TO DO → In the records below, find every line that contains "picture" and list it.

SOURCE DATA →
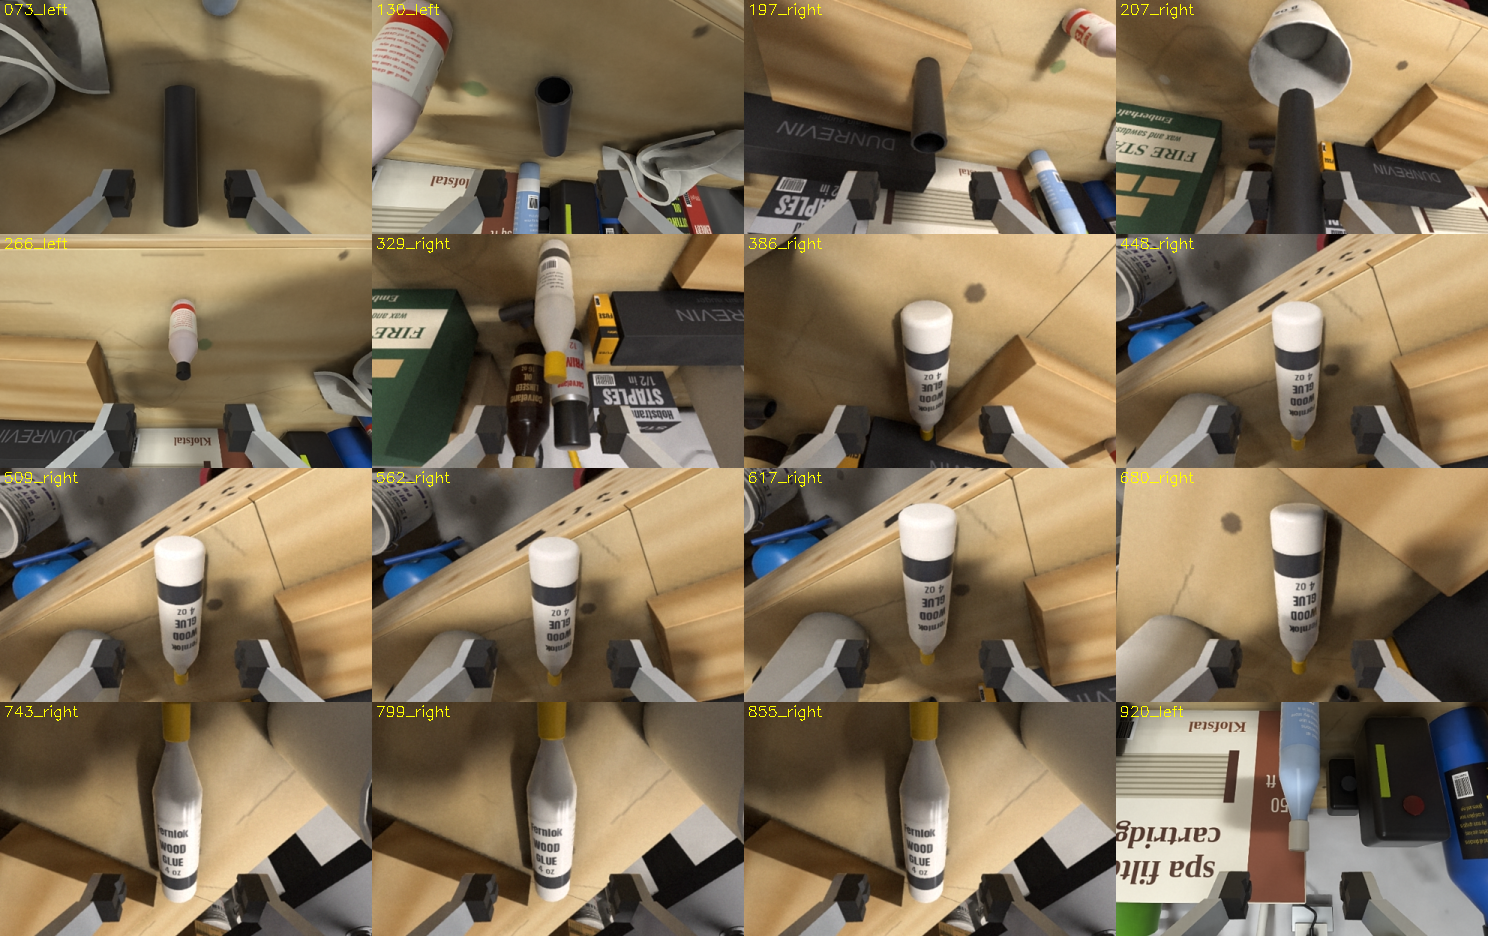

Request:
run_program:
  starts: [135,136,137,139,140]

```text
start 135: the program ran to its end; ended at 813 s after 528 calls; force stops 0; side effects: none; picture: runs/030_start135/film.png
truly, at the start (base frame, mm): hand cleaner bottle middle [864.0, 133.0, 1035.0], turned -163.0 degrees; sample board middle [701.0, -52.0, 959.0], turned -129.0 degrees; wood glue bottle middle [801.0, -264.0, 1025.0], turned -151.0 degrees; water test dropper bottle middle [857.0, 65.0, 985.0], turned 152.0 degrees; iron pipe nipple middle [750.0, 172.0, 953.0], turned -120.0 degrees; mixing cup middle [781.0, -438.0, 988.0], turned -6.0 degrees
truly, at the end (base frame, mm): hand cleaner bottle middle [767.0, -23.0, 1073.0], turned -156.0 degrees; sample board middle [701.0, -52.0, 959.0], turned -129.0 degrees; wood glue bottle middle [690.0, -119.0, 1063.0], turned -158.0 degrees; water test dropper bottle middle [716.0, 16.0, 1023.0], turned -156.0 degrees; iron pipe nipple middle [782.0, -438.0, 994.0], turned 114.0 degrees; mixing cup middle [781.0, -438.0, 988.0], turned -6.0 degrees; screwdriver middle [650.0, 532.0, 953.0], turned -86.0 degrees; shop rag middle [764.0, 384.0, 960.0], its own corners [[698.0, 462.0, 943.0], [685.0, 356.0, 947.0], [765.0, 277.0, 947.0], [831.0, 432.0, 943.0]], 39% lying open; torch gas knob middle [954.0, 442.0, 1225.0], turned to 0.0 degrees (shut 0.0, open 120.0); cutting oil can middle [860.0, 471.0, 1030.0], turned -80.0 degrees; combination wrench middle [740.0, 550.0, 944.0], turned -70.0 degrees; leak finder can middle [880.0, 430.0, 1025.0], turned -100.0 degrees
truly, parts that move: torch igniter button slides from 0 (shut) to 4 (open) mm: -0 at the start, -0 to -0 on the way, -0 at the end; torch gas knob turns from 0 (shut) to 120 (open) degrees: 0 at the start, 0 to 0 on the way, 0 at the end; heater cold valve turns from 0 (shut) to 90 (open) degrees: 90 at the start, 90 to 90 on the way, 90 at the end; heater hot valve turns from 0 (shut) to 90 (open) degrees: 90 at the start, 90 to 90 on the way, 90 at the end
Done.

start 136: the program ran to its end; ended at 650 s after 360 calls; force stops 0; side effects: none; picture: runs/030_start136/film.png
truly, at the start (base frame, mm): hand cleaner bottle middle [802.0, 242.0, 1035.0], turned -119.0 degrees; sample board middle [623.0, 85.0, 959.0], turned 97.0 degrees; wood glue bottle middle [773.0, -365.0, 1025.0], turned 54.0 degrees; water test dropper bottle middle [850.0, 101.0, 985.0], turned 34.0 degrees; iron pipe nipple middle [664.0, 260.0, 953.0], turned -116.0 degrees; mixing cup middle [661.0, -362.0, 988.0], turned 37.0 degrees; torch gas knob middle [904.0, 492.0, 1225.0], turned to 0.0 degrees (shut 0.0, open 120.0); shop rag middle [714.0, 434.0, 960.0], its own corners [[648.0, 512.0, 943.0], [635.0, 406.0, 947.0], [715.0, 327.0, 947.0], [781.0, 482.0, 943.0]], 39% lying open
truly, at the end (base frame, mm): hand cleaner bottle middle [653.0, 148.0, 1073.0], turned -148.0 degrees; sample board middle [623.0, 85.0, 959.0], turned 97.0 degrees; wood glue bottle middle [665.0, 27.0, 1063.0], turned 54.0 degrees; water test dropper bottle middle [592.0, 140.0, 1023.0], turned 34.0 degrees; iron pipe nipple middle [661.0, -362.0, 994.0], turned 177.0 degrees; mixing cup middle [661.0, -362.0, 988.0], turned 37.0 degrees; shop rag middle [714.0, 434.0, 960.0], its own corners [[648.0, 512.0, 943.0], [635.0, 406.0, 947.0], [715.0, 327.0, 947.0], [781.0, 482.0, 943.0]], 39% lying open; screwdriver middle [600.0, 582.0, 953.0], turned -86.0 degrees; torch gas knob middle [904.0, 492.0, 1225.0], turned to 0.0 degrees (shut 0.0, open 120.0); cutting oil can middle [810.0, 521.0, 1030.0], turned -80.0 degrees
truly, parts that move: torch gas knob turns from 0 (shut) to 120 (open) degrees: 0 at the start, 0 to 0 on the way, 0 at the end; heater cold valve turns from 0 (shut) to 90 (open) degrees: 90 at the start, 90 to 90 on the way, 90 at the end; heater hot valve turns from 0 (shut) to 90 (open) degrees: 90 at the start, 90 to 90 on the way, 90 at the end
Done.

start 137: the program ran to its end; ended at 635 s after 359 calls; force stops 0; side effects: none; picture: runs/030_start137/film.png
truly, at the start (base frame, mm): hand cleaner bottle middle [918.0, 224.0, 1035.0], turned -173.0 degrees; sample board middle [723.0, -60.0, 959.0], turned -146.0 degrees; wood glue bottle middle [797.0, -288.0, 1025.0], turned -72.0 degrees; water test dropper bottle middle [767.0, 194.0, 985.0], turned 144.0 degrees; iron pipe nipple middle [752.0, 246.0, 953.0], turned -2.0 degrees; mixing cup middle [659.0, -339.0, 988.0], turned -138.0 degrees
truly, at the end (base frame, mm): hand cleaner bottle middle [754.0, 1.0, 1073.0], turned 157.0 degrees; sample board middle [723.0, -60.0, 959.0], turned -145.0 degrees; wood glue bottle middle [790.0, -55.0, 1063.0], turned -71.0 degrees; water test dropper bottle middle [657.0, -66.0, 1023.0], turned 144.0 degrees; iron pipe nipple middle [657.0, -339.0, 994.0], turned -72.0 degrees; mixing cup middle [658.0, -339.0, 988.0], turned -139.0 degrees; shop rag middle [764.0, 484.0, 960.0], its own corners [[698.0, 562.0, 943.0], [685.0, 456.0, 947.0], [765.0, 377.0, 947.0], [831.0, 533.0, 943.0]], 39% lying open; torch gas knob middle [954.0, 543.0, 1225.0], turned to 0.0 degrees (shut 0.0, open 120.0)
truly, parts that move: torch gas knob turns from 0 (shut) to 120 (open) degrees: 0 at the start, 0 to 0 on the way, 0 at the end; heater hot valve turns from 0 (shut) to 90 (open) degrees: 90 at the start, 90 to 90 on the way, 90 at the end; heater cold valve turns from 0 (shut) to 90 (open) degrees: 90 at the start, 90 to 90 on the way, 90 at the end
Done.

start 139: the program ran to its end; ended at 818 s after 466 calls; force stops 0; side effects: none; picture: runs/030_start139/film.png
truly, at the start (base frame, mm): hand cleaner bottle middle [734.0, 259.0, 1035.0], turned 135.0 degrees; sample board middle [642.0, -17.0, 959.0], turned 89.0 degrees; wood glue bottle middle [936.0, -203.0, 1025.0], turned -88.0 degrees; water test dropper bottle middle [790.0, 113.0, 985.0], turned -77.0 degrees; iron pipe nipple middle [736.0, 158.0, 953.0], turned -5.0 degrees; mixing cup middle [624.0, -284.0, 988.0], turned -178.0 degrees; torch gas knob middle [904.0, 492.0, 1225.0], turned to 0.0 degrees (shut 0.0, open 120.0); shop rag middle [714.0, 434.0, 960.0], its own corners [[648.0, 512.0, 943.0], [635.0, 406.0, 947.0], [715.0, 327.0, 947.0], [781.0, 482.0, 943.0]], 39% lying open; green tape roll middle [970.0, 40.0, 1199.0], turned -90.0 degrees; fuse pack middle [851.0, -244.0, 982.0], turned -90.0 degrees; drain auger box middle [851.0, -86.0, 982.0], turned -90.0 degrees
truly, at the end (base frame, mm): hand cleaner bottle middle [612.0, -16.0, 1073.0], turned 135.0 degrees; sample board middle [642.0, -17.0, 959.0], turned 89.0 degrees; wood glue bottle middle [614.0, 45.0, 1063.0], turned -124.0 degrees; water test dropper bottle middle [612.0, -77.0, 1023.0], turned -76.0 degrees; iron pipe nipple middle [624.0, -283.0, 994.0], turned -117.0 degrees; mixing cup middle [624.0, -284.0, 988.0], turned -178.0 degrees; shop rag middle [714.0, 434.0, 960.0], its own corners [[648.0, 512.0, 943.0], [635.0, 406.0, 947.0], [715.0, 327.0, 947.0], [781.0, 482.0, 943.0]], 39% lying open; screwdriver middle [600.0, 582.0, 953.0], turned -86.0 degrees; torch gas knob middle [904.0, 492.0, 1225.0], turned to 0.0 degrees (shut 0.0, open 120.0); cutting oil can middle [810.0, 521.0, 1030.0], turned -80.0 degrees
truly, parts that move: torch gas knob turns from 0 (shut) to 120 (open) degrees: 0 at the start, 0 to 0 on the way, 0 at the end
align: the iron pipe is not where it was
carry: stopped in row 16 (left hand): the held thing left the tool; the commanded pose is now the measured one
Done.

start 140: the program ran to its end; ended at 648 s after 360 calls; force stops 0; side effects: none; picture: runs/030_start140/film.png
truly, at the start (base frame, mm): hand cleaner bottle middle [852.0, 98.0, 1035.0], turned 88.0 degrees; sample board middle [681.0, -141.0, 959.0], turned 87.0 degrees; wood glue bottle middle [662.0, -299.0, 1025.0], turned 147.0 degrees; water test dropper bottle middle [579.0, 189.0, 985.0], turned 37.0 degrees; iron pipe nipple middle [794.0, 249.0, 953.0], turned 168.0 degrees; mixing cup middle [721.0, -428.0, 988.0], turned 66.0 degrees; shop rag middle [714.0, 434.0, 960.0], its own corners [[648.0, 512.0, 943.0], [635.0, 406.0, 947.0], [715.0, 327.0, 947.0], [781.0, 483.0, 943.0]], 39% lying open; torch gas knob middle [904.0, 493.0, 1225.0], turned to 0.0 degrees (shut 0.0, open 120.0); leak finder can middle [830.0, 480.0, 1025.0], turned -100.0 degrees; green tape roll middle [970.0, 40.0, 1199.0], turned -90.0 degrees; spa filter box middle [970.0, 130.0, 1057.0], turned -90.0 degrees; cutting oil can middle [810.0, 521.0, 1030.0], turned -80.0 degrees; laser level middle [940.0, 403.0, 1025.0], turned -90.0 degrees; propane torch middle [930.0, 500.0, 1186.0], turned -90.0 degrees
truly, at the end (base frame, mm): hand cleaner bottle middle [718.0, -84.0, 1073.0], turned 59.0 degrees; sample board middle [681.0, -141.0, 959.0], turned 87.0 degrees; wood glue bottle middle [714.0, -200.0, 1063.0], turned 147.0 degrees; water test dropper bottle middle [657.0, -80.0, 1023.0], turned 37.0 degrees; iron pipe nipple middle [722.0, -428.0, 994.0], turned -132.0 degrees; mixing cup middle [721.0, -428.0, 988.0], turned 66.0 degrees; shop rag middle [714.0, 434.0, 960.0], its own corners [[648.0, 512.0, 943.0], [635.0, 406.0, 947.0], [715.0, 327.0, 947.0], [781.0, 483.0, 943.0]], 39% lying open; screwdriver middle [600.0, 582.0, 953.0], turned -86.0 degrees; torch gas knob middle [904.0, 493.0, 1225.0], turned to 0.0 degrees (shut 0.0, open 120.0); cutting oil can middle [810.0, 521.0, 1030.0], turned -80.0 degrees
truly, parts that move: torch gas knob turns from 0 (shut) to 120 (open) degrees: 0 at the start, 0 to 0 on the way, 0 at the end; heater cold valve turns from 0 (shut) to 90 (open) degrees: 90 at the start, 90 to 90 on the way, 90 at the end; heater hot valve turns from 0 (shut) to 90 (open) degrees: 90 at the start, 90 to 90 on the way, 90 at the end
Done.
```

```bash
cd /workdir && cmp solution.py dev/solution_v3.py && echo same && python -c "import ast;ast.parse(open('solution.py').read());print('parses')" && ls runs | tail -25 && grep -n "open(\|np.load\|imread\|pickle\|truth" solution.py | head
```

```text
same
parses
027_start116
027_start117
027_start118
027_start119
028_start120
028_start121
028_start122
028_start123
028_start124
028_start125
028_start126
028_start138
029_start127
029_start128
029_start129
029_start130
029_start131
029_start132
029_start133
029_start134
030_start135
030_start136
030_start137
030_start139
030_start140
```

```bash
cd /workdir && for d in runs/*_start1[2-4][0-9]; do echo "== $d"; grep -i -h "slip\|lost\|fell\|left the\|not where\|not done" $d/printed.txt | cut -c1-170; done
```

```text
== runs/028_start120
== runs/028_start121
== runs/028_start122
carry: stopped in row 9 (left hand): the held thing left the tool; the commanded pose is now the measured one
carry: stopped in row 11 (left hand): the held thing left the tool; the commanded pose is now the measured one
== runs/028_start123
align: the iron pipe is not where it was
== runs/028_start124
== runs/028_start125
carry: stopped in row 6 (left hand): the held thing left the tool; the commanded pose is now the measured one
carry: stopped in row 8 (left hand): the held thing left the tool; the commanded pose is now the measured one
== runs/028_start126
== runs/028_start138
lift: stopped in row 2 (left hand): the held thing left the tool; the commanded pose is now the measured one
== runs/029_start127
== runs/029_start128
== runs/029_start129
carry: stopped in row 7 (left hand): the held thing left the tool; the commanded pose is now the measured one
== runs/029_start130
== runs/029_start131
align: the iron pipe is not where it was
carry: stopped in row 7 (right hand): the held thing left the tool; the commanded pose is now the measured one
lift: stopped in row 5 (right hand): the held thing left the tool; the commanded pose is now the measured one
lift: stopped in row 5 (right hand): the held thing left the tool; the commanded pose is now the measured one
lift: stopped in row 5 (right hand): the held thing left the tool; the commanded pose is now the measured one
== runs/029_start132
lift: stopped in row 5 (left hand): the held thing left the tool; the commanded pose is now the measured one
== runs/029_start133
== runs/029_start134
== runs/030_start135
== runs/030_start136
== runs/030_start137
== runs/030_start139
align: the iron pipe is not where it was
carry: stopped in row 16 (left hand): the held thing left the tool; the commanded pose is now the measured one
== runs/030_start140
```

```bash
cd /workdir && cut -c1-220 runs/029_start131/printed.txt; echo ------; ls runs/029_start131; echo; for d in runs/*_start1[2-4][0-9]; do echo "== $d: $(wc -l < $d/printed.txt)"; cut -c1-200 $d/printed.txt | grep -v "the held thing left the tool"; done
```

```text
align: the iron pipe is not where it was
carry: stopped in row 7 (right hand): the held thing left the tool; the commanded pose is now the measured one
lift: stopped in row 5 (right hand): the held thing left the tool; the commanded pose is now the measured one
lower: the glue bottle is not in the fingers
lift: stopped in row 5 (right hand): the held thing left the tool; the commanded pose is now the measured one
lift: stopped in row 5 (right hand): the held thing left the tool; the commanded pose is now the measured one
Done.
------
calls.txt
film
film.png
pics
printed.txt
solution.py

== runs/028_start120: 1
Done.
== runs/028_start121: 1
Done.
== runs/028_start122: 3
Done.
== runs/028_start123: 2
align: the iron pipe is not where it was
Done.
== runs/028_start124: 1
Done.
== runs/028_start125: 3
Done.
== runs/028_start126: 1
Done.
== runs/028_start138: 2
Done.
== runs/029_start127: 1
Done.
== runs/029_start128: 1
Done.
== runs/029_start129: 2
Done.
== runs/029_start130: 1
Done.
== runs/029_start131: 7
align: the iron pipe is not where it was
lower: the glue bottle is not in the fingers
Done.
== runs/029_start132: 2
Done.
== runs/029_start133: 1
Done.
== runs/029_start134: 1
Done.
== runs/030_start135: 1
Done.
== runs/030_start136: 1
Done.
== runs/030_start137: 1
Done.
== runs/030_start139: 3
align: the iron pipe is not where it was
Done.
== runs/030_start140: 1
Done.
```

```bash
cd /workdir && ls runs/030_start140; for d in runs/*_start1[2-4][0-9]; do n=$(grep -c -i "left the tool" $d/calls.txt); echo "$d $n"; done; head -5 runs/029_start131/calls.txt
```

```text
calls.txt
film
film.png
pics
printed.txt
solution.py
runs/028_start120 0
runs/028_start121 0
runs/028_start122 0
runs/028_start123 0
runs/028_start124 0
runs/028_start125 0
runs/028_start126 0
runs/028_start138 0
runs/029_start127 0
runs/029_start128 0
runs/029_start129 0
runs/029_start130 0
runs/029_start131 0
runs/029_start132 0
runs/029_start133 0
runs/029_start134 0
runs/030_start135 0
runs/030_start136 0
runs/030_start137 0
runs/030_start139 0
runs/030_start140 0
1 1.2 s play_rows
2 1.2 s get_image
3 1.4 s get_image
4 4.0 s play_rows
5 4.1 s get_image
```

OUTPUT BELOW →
start 135: the program ran to its end; ended at 813 s after 528 calls; force stops 0; side effects: none; picture: runs/030_start135/film.png
start 136: the program ran to its end; ended at 650 s after 360 calls; force stops 0; side effects: none; picture: runs/030_start136/film.png
start 137: the program ran to its end; ended at 635 s after 359 calls; force stops 0; side effects: none; picture: runs/030_start137/film.png
start 139: the program ran to its end; ended at 818 s after 466 calls; force stops 0; side effects: none; picture: runs/030_start139/film.png
start 140: the program ran to its end; ended at 648 s after 360 calls; force stops 0; side effects: none; picture: runs/030_start140/film.png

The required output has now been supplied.